ちなみにファーストリテイリングについては、海外店舗数が国内を上回っているもののアジア中心だ。つまり欧米での規模拡大が軟調で拡大の余地が限られていると考え、ピックアップしなかった。また、同社の場合、分割後も1単元価格が高い点はネックである。

まとめ

株式分割によってこれまで購入しづらかった銘柄が手に入りやすくなる。証券会社によっては単元数未満で買えるミニ株サービスもあるが、リアルタイムでの売買ができず、手数料も高いため筆者はおすすめしない。その点、日経平均株価にも採用されている大物銘柄のハードルが下がる株式分割は、初心者にとってチャンスといえよう。
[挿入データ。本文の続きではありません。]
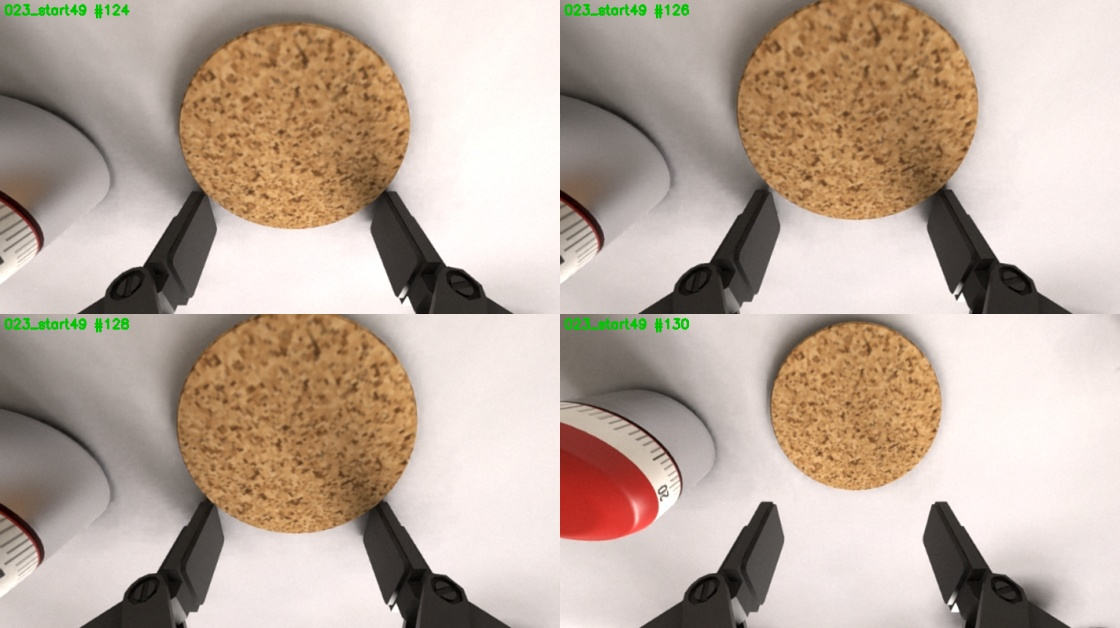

しかし、大企業だからと言って安心してはいけない。分割が話題となって一時的に株価が上昇することもあるが、長期的には市場の変化に対する企業の態度が業績と株価を左右する。企業提供するサービス、財務の安定性、市場の変化を俯瞰的に見ながら銘柄を選ぶ必要があるのだ。

※本記事は取材対象者の知識と経験に基づいて投資の選定ポイントをまとめたものですが、事例として取り上げたいかなる金融商品の売買をも勧めるものではありません。本記事に記載した情報や意見によって読者に発生した損害や損失については、筆者、発行媒体は一切責任を負いません。投資における最終決定はご自身の判断で行ってください。